Microfoni, cuffie, binocoli, cronometri, metal detector, mangianastri, apparecchiature radio, citofoni… Quelle che normalmente sarebbero considerate invenzioni e conquiste tecnologiche atte a migliorarci la vita diventano prolungamento sensoriale del partito. L’idea orwelliana di controllo sociale assoluto è almeno parzialmente realizzata, e la microspia assurge a rappresentazione del potere repressivo. La qualità della tecnica, alla quale accennavamo, è piegata a un intento malvagio, di sopraffazione. Ma non finisce qui. Paradossalmente, i funzionari della Stasi sono persone di spiccata empatia, capaci di connettersi emotivamente con grande facilità con il prossimo. La spia è colui che ha la qualità di capire ciò che è nascosto dietro le pieghe di uno sguardo o di un’esitazione e che sa sempre qual è l’aspetto più importante su cui indagare, al pari di un cane da fiuto. Ecco che anche l’altra capacità umana, la sensibilità, viene prostrata per scopi oppressivi.Questo meccanismo spietato però va in crisi quando il controllore, che di empatia vive, viene da essa sopraffatto. Il contatto con i momenti quotidiani di calore e bellezza presenti nella vita degli altri finisce inevitabilmente per suscitare domande sulla propria, di vite. È così che si finisce per andare in cerca di surrogati di felicità, o addirittura a voler essere partecipi delle gioie altrui. La stessa tecnologia a questo punto muta da mezzo di controllo a metodo di protezione: un paio di cuffie, piuttosto che perpetrare soprusi, può servire a fare del bene, se guidato dall’umanità. Il male non è negli strumenti, e nemmeno nella sensibilità, che sono di per sé elementi neutri, ma nelle intenzioni.
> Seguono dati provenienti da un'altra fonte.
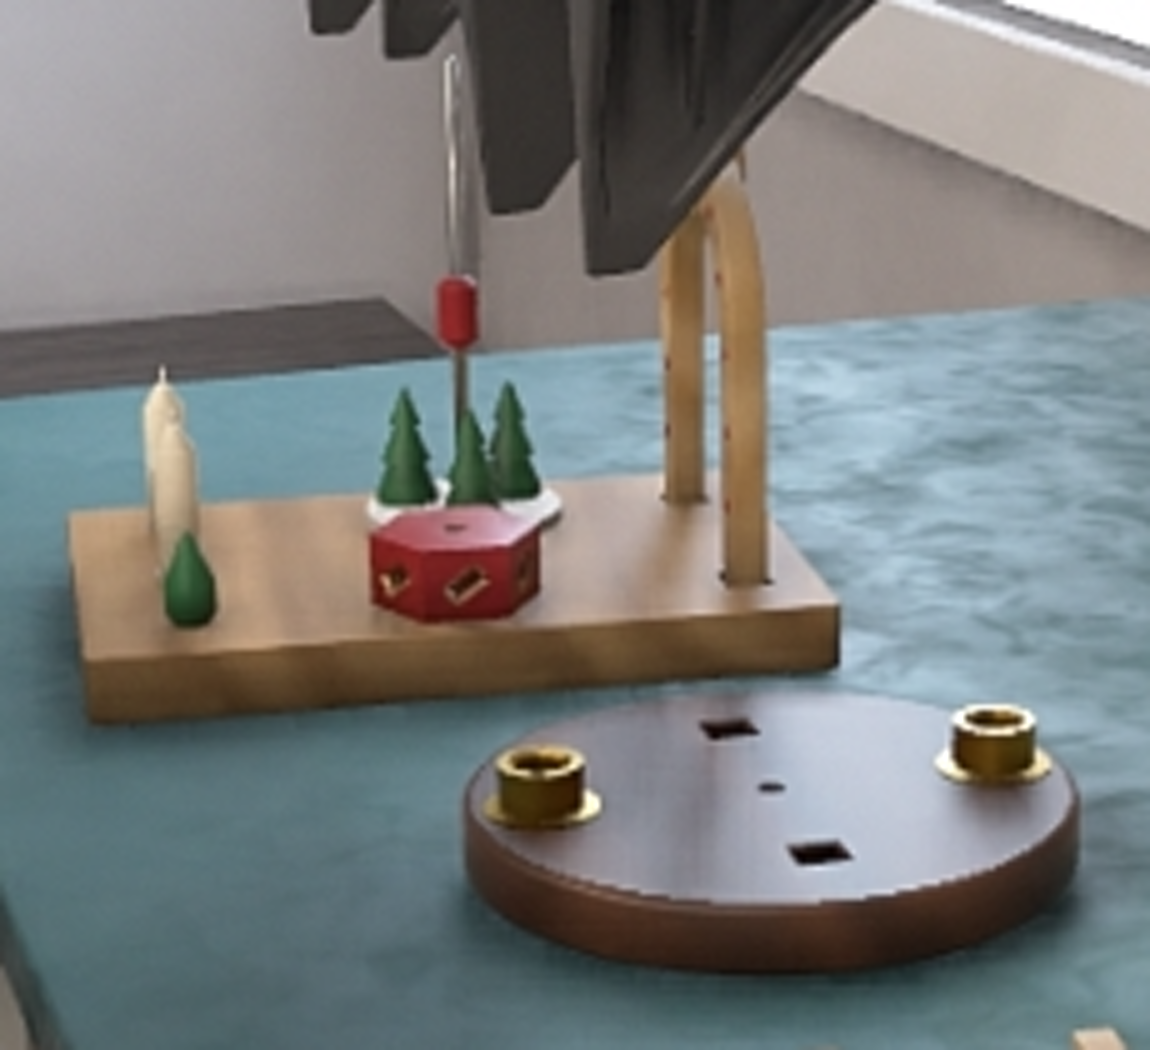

“Come fa chi ha ascoltato questa musica, ma veramente ascoltato, a rimanere cattivo?”
E allora, dalle Vite degli altri cosa possiamo trarne noi, nel 2020, isolati nelle nostre case? I mezzi di comunicazione che usiamo ogni giorno non sono né bene né male, sono semplicemente conquiste della tecnica. Se per anni li abbiamo vissuti in una spirale di banalizzazione adesso ci appaiono fondamentali, e ce ne appropriamo per rispondere a nostre esigenze umane primarie, per fare e farci del bene. E così è la nostra sensibilità, oggi molto più viva e propensa a connettersi con gli altri, piuttosto che a respingerli. Siamo tornati all’inizio, alla percezione delle cose: un diverso punto di vista può fare la differenza tra un mondo cattivo e di paura e uno di ottimismo e solidarietà. Com’era la frase? “Da grandi poteri derivano grandi responsabilità”? Ecco, se uno strumento ci rende più potenti, se la tecnica ci aiuta, questo non ci esime dal tentare di renderle migliori, e non peggiori, le vite degli altri.